The project is a combination of pumps, a filtration system, and 18 miles of pipe that could transport up to 10 million gallons of water daily from the creek to Keystone Heights lakes and the Floridan Aquifer.  The project is the critical element of the district’s recovery plan for Lakes Brooklyn and Geneva, which have both fallen below regulatory minimum flows and levels.

Vivian Katz-James told the council that installation of the pipe along State Roads 16 and 21 should be complete in October based on information from the St. Johns River Water Management District. The district will take around two months to test the filtration system and other project elements.

“So, water should start flowing into Alligator Creek, best guess: December (2024) or January of 2025,” she said. “It’s coming in south of (Lake) Magnolia, so it doesn’t have a long way to go to get into Brooklyn. (The water management district) expects to have an average of 7.5 million gallons a day coming into Brooklyn, and we’re going to see what happens with Geneva.”
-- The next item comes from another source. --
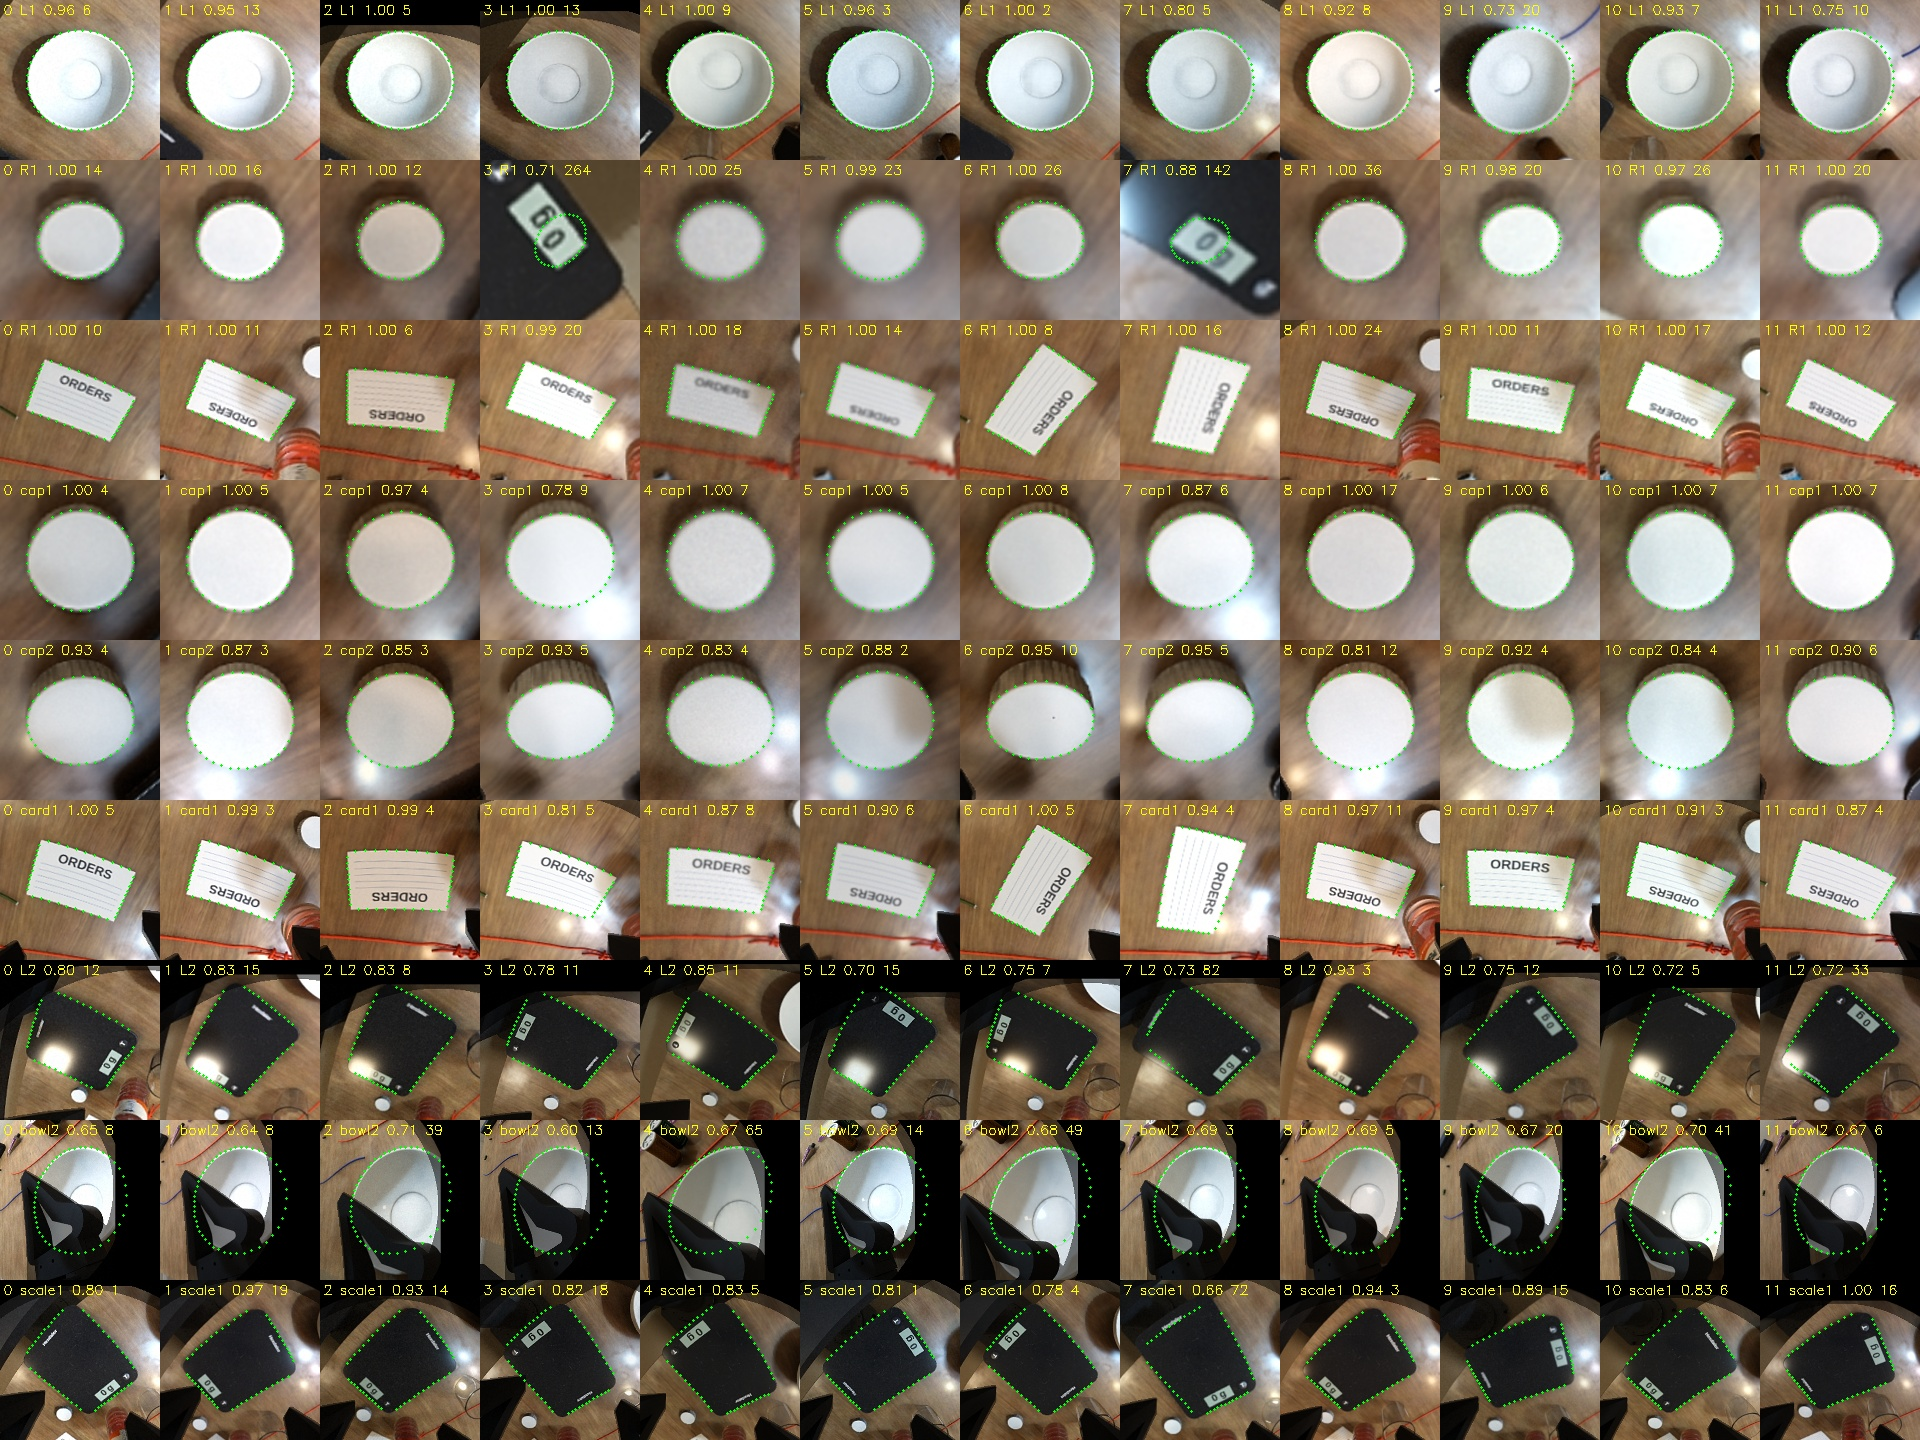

Katz also spoke to the Lake Geneva fishing pier project. She said she would ask Clay County Commissioners to support the pier, in addition to the Clay County Utility Authority. She added that Save Our Lakes has earmarked a contribution to the nonprofit by the Keystone Heights Volunteer Fire Department a few years ago for pier construction.

“I think we’re in very good shape funding-wise for the pier,” she said.

Regarding the Geneva Project, a SOLO-led effort to clear the dry lakebed of Lake Geneva of trees and vegetation before water levels on the lake rise, Katz-James said her group is awaiting permits from Florida’s Department of Environmental Protection.

“We’re not sure what the permit will be, but what we’re hoping for…is a permit that allows us to move in and cut and haul everything out in a very simple fashion.”

She added that once her group gets regulatory approval for the project, a logging company can clear the trees and debris from the lakebed in two weeks.